Я пишу об этом, потому что Лехонь наверняка чувствовал и очень удивлялся, что он мне неприятен. Я познакомился с ним лично в его худший период – период мнимых успехов и снобизма в Париже в тридцатых годах. Всегда окруженный толпой, агрессивный, шумный, светский и дипломатичный, он меня раздражал, я ни на минуту не чувствовал в нем поэта – однажды только: я возвращался от Годебских, где мы не раз встречались, и он ночью отвез меня домой на такси. Я уже собирался выходить из машины, когда услышал негромкий, совсем простой голос – его лица я не видел, – он вдруг прочел мне со своим ужасным акцентом всего пару строк, пару фраз из Малларме. Это был шок. Так все-таки Лехонь – поэт, – подумал я.
После Парижа тридцатых я встретил его только в пятидесятом году в Нью-Йорке. Мое отношение к его поэзии было уже гораздо сложнее, за нами был потоп, сколько событий и воспоминаний могло нас тогда объединить.
Но мои попытки сблизиться с ним (у нас тогда были общие близкие друзья) не удались. В разговоре он казался то непроницаемым, то банально-остроумным, мои попытки найти настоящий контакт обижали его, он считал это бесцеремонностью с моей стороны.
Дневник
«Дневник» открыл для меня Лехоня, к которому при жизни я не смог пробиться. Первое впечатление, когда я листал его и просматривал именной указатель, видя знакомые фамилии (самых худший способ), было фатальным: постоянные нападки на живых и покойных, невозможный уровень, просто интеллектуальное убожество: «Фауст – немецкая свинья», «Митя Карамазов всегда меня смешил, уж лучше Кмициц[412]» и т. д и т. п. Без устали повторяемые штампы, ни свежего взгляда, ни малейшего пересмотра, бездумные и засевшие в голове. Под «бездумными» я имею в виду не ту мысль, «которая сама думает», а то дыхание мысли, независимой от воли, без заведомо заданного направления, которая только тогда кажется мне мыслью не прикладной, а истинной.

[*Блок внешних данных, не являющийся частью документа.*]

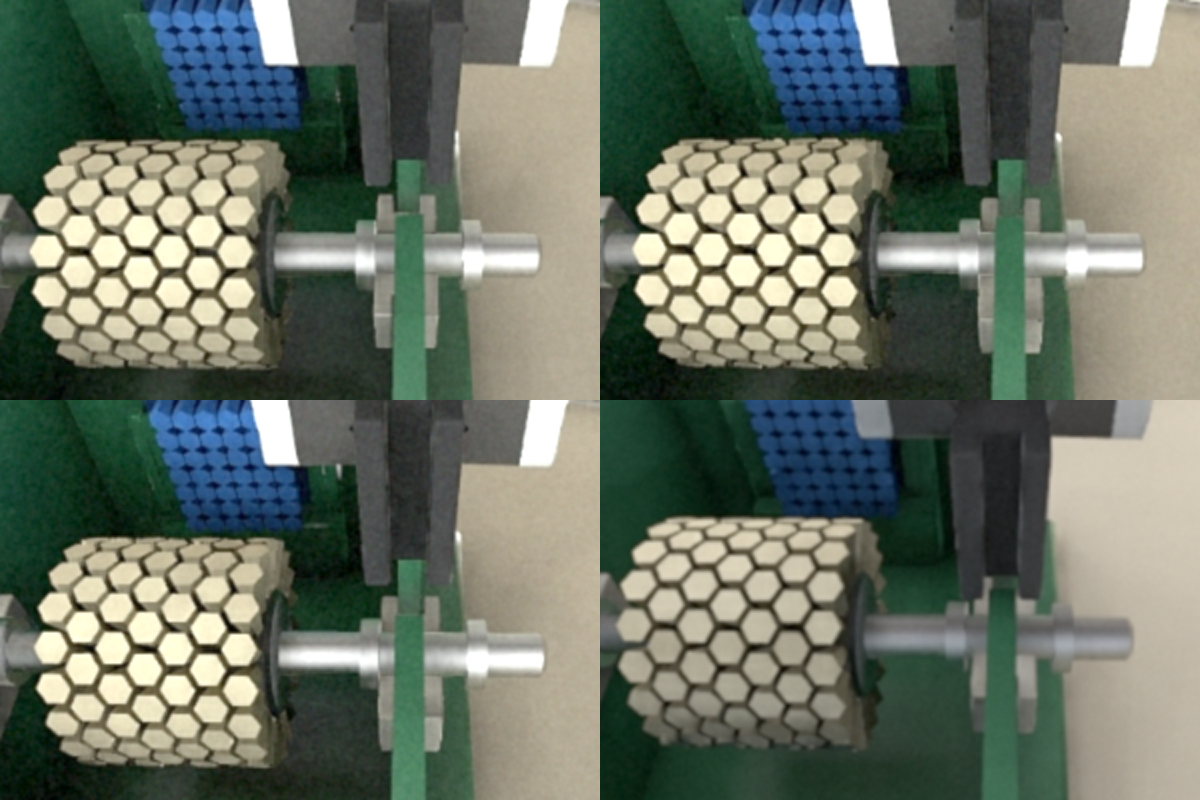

(«Рассудите, господа, голова такова, что думает сама, и когда я это сказал, я весь задрожал», – говорит один из героев Мрожека.)
Какая-то ненависть или любовь-ненависть к Франции, «где ничего, кроме говна, не в состоянии пробиться к обонянию культурных французов», Мориак – несостоявшийся отравитель, Маритен – изгой католицизма (и это еще не самое худшее).
Нападки на Маритена особенно меня задевают: в мартовской «Культуре» за 1949 год я опубликовал статью «Был ли прав Маритен?», где привел его обвинения в адрес Польши – обвинения в антисемитизме и презрении к русским. Несмотря на полную правомерность, они были высказаны слишком огульно и сразу после Варшавского восстания и потому меня ранили. Видимо, мы говорили об этом с Лехонем, потому что с его стороны это вызвало невероятную бурю эмоций и брани на такого достойного человека, отнюдь не врага Польши, человека, которому я и сам, впрочем, многим обязан.
Но все эти ругательства шли от истовой, фанатичной и узколобой не только любви, но религии всегда героической и невинной Польши. Этот его образ Польши не только нельзя было ставить под сомнение, нельзя было любить Польшу по-другому. Отсюда его злость на «Культуру», все ее сотрудники – хуже обычных предателей, достойны виселицы. С ярлыками Лехоня не может быть никакой полемики.
Читая эти лехоневские откровения, я вспоминал одно из лучших, на мой взгляд, его ранних стихотворений, где есть кощунственные строки о Польше[413]:
Этот польский монолит, монолит добродетелей, которому кадят без капли критической мысли, – и есть «скелет изо всех курганов».